Now, we're working on ways to increase visibility of upcoming work even further and have introduced a Readiness Board as an experiment. 

Thursday 7 June 2012

Using scrum of scrums for Portfolio Management

In departments where there are several teams working to a single portfolio or programme of work, it is possible to create an Agile org structure which maintains focus, communication and transparency while managing dependencies and risks.


Using scrum to manage the portfolio


For an enterprise-scale department or a small firm that manages a wide range of products, the best way for them to be properly tracked is by establishing a portfolio. Although the term "Portfolio Management" can often smack of old-school, traditional "Waterfall" project governance, it is absolutely possible to eschew portfolio management in the traditional way, and instead to adopt Agile portfolio management using scrum.

Begin by developing a scrum backlog which covers all of the product workstreams and operates in a portfolio scrum team, similar to the normal scrum team, but with a Portfolio Owner (akin to Product Owner) and a Portfolio Master (akin to Scrum Master) to ensure scrum is used to manage the portfolio backlog, following all the standard scrum rituals but on a programme level.

There are a number of benefits to this setup. Once a Product Vision is established which encompasses the entire programme of work, an org structure like this is a way of ensuring focus on that vision and that the right products are being prioritised across the entire portfolio. Having a sprint retrospective for the portfolio team means that progress of each sprint is reviewed across teams, allowing you to assess how the teams are doing, and ensure priorities and customer commitments are being met.
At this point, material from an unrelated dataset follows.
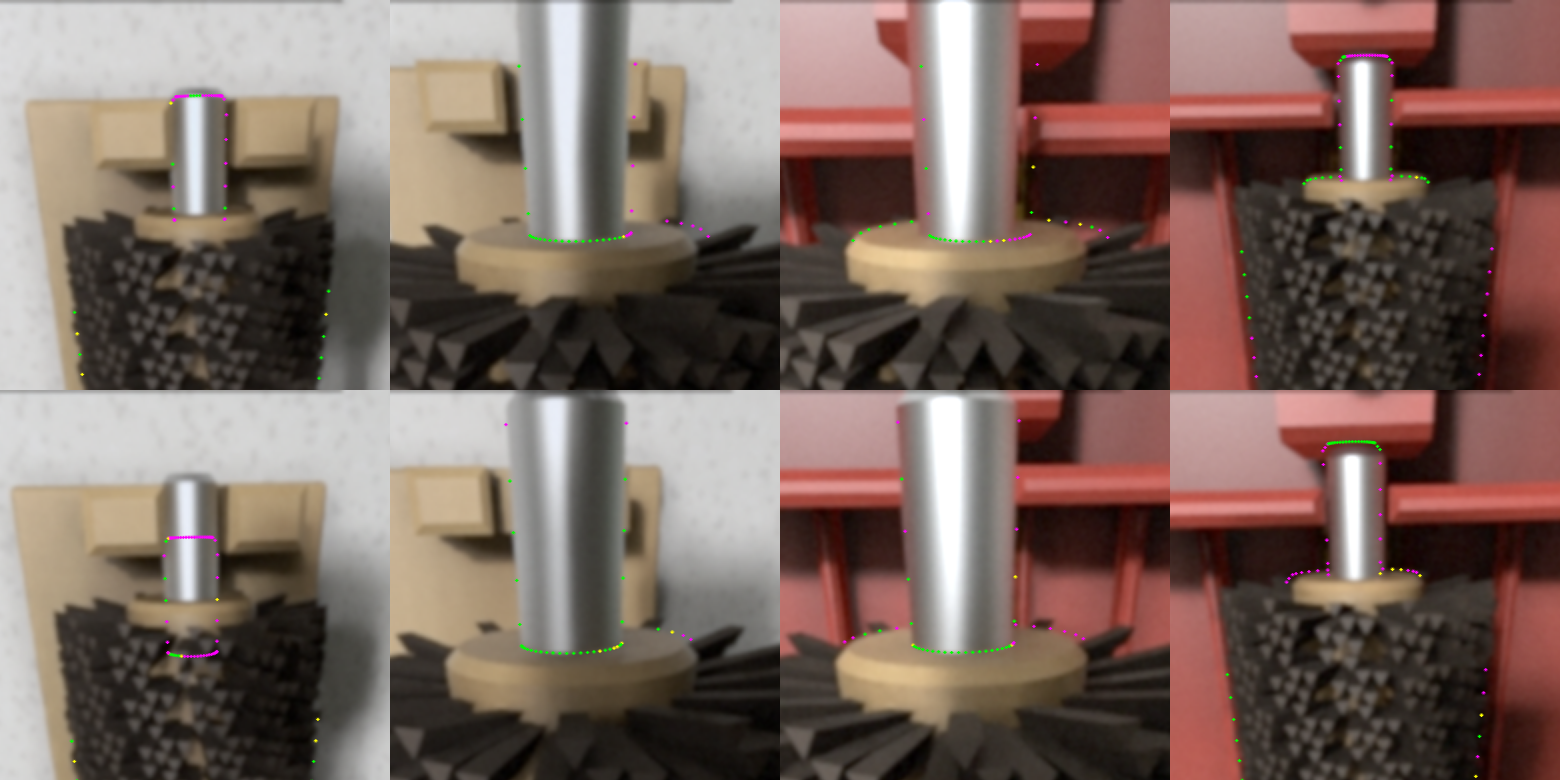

Once a velocity for the entire portfolio can be established, it becomes possible to estimate deliveries across multiple teams and flex resources between teams in accordance with demand.



Each scrum team has a Product Owner and a Project Manager and/or Scrum Master. Each scrum team holds its own scrum activities, and then reports to the Portfolio scrum-of-scrums to join the dots between the workstreams.


In addition to participation in the portfolio scrum team, the PMs should be responsible for:

- Short, medium and long term plans for the entire programme of work
- Resource allocation of scrum teams
- Working with Product Managers to funnel projects and work items to teams
- Ensuring projects are vertically sliced in a way that resource can be assigned/withdrawn in an agile manner


Stakeholder focus


Drawing it all together means you can have unified reporting, metrics and demos for presentation to senior stakeholders and you'll be able to consult one place to get info on all products in the portfolio rather than chasing individuals in different teams or across multiple locations.


Team organisation


This approach allows a large pool of resource to be structured into small, fluid (but colocated) scrum teams working in a scrum-of-scrums environment across the entire portfolio of the department's projects.

Colocation is a strong success factor in this kind of setup. If you are joining remote teams into the portfolio, they should be colocated rather than splitting teams with members in different locations.

Teams in a portfolio scrum-of-scrums should have:

- Combined monthly sprint demos where every team in the program presents
- Quarterly release plans defined for each team, as well as the department as a whole
- Shared sprint cycles across teams

A structure like this allows for mobility between teams as well as career progression for individuals, as several individuals can take on Scrum Master roles and teams can become more cross-functional and be exposed to a variety of products within the portfolio.